The latest list is available here.

Paul Kelly, vice president - digital, data and analytics, PepsiCo Europe

What has been your path to power?

 

I’ve had a fairly atypical path for a data leader in that most of my career has been spent in business and strategy versus technical roles. My early career was mainly spent in consulting, followed by an MBA in Australia. After business school I spent three years with the Boston Consulting Group in London, working mainly on clients in the retail and consumer goods sectors.

 

I left consulting in 2010 looking for a role in an operating business, in preference to a classic commercial strategy exit. My first five years in PepsiCo were in our UK business leading revenue management and commercial teams. That period gave me a deep grounding in how our company works, which has been invaluable.

 

In 2016 I moved to Geneva to lead the strategy group for Europe. That gave me a broad experience in working across a range of different geographies and the full extent of the PepsiCo portfolio. It’s also when I caught the data “bug” in that I could clearly see how transformational data and analytics were becoming for the CPG industry.

 

From that point on, my career has largely been about driving the data and analytics agenda within PepsiCo. I did this initially from an insights role, then in 2019 we created a dedicated advanced analytics group to build and scale data products. Most recently, we have become part of the strategy and transformation function and my role has expanded to include co-ordination of the wider digital transformation agenda.

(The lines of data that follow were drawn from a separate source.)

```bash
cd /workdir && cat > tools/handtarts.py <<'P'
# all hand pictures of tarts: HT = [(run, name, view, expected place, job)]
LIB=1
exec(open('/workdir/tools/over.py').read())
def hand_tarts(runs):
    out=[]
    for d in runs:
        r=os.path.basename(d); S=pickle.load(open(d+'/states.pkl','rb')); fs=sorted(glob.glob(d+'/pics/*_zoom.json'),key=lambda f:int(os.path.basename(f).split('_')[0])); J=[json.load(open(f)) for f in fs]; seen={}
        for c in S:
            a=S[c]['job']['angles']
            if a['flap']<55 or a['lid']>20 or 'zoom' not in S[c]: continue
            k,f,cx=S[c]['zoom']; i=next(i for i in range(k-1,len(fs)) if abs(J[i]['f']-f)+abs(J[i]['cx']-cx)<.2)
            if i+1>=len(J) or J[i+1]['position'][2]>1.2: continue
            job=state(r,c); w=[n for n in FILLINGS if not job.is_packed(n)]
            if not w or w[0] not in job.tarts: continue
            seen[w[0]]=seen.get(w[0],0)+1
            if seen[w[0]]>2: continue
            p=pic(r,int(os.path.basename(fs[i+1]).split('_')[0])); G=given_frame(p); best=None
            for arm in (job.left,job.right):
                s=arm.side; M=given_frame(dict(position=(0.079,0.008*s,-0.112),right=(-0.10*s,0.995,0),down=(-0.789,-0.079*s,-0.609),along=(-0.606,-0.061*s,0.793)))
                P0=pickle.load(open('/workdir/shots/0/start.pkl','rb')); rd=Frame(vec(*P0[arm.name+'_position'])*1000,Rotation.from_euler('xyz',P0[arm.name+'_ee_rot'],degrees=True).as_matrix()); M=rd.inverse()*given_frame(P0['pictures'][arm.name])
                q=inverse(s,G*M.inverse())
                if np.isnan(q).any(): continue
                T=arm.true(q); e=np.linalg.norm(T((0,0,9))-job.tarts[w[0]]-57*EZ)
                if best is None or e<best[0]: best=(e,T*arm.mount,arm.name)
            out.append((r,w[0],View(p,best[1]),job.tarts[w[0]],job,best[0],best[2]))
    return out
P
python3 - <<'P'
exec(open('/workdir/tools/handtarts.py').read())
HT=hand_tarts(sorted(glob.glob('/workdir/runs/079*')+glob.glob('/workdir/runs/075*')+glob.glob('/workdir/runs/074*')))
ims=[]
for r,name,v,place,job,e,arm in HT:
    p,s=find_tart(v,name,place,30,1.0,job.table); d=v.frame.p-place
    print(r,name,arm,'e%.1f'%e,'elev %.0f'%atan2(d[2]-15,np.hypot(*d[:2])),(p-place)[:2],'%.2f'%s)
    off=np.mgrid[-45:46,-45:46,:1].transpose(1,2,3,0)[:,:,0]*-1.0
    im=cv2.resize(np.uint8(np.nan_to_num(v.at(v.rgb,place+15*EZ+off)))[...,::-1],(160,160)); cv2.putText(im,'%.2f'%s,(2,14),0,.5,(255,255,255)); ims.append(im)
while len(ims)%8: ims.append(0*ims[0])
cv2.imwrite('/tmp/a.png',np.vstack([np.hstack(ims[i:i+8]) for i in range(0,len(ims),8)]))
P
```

What impact has the pandemic had on the role of data in your company / organisation?

 

The pandemic – and the way that recovery has been phased and uneven across geographies – has been a huge accelerator. That’s logical. The business context has changed so radically that business intuition created pre-pandemic can no longer be relied on to the same extent as before, and robust data becomes critical to decision making across the total value chain. For a consumer goods company that sits at the forefront of changing in consumer trends, shopping behaviors and retail channels, that’s been further exacerbated.

 

The pandemic has accelerated digital transformation across the globe, bringing new opportunities to reach consumers, engage employees and drive efficiency and sustainability. So data has played a crucial role in ensuring the continuity of business across Europe throughout the crisis.

 

For example, we’ve used store data (we call this StoreDNA) extensively throughout the pandemic to focus our sales teams on outlets that we know are open for business and that we can predict will see growing sales due to changing shopping patterns, for example due to staycation or home working trends.

 

The net impact of the pandemic is that business leaders have become much more receptive to leveraging data tools. That’s a trend that won’t be reversed as we return to “normal”.